Electronic Waste Disposal

Introduction

As the electronic and digital computing markets continue to expand and gain in popularity worldwide, the volume of electronic equipment being generated and consumed is also rising at alarming rates. So too is the need for secure and environmentally sound methods of electronic waste disposal or e-waste disposal.

When the service life of consumable items in these sectors expires, device and hardware owners must then face the dilemma of how to dispose of electronics: Sell? Recycle? Or just throw them away?

While the throw-away and recycling options for electronic disposal often have the advantage in terms of speed and convenience for the owner, the types of materials they’re discarding or recycling can throw up the issue of e-waste and how best to manage and dispose of it.

What is Electronic Waste (E-Waste)?

Electronic waste consists of materials and products containing substances that can damage or harm health or the environment. Examples include asbestos, lead, mercury, needles, blood, Biological or Bio-Waste, and hazardous waste materials, making e-waste disposal a sometimes problematic process.
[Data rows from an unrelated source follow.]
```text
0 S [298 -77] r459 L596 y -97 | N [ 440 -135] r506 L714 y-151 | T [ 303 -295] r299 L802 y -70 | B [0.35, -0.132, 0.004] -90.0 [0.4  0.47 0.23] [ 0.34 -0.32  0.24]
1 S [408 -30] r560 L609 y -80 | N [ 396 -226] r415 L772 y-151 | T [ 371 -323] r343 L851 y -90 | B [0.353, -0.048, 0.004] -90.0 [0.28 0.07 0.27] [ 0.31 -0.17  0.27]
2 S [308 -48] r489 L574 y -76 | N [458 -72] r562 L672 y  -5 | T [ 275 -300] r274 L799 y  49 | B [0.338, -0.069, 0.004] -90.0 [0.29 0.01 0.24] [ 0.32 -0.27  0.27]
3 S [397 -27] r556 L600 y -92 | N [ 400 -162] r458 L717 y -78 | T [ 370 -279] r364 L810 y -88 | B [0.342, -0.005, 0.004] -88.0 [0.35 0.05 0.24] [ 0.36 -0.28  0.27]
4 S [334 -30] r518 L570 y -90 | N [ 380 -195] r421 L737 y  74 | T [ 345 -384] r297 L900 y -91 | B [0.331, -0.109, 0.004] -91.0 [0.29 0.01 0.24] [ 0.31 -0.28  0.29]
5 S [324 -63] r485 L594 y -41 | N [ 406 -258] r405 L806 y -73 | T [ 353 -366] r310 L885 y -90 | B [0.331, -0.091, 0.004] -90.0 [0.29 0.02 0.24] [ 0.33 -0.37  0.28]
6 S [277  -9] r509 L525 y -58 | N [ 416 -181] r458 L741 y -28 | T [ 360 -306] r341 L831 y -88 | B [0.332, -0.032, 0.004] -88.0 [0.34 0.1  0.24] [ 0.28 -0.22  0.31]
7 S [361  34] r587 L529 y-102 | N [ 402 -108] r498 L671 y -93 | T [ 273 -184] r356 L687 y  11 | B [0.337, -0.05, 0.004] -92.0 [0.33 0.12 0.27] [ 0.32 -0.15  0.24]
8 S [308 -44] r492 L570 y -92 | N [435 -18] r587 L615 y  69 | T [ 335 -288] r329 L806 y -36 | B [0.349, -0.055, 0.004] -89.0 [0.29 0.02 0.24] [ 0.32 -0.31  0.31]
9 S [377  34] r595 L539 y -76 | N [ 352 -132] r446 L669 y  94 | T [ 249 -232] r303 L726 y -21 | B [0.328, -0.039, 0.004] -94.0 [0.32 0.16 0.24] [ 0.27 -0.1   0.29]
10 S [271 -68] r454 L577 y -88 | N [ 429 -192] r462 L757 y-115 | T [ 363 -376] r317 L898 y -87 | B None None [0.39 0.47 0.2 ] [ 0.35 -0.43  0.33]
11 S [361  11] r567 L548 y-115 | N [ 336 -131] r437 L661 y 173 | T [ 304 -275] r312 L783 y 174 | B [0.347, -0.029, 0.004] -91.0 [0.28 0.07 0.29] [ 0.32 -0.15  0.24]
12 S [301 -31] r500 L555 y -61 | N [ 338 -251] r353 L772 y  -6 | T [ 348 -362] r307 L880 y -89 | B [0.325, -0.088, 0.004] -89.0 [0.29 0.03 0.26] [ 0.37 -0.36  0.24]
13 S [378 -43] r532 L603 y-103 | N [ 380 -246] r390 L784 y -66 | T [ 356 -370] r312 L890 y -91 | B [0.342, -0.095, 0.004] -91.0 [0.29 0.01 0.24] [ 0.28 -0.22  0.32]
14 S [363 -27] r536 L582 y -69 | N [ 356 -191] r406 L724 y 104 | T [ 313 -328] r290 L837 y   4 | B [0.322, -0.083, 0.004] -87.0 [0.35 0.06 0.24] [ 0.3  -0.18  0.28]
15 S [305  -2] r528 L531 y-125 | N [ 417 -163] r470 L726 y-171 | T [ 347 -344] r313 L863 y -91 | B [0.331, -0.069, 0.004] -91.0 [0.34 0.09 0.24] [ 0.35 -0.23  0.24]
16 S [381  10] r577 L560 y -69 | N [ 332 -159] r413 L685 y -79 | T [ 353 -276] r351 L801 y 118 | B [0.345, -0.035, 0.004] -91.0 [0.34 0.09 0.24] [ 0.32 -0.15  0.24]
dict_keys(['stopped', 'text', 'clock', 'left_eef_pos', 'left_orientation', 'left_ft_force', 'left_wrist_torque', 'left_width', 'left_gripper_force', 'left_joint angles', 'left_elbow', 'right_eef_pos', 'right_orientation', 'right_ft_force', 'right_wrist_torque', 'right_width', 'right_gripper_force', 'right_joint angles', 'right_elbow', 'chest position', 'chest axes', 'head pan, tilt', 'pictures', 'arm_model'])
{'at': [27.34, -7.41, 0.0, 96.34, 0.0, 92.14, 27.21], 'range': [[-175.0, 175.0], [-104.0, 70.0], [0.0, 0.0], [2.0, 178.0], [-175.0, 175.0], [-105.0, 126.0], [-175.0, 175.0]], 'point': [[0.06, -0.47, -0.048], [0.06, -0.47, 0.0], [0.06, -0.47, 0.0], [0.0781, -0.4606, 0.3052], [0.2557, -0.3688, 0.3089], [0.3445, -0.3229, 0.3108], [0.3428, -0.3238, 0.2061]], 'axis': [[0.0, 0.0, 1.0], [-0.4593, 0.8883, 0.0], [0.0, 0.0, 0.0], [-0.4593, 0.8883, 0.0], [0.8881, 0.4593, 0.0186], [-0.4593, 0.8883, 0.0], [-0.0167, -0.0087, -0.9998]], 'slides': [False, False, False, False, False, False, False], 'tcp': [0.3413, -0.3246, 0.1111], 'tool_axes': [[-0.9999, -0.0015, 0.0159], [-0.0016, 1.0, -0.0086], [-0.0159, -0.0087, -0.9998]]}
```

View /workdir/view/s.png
Since many such substances are used in the manufacture and operation of computing and electronic equipment, e-waste is often taken as synonymous with Electronic waste. This type of e-waste typically contains toxic and hazardous materials such as lead, mercury, chromium, and chemical flame retardants — all of which have the potential to make their way into soils and water supplies, damaging human habitats and natural ecosystems. So proper electronic disposal typically requires special locations or techniques.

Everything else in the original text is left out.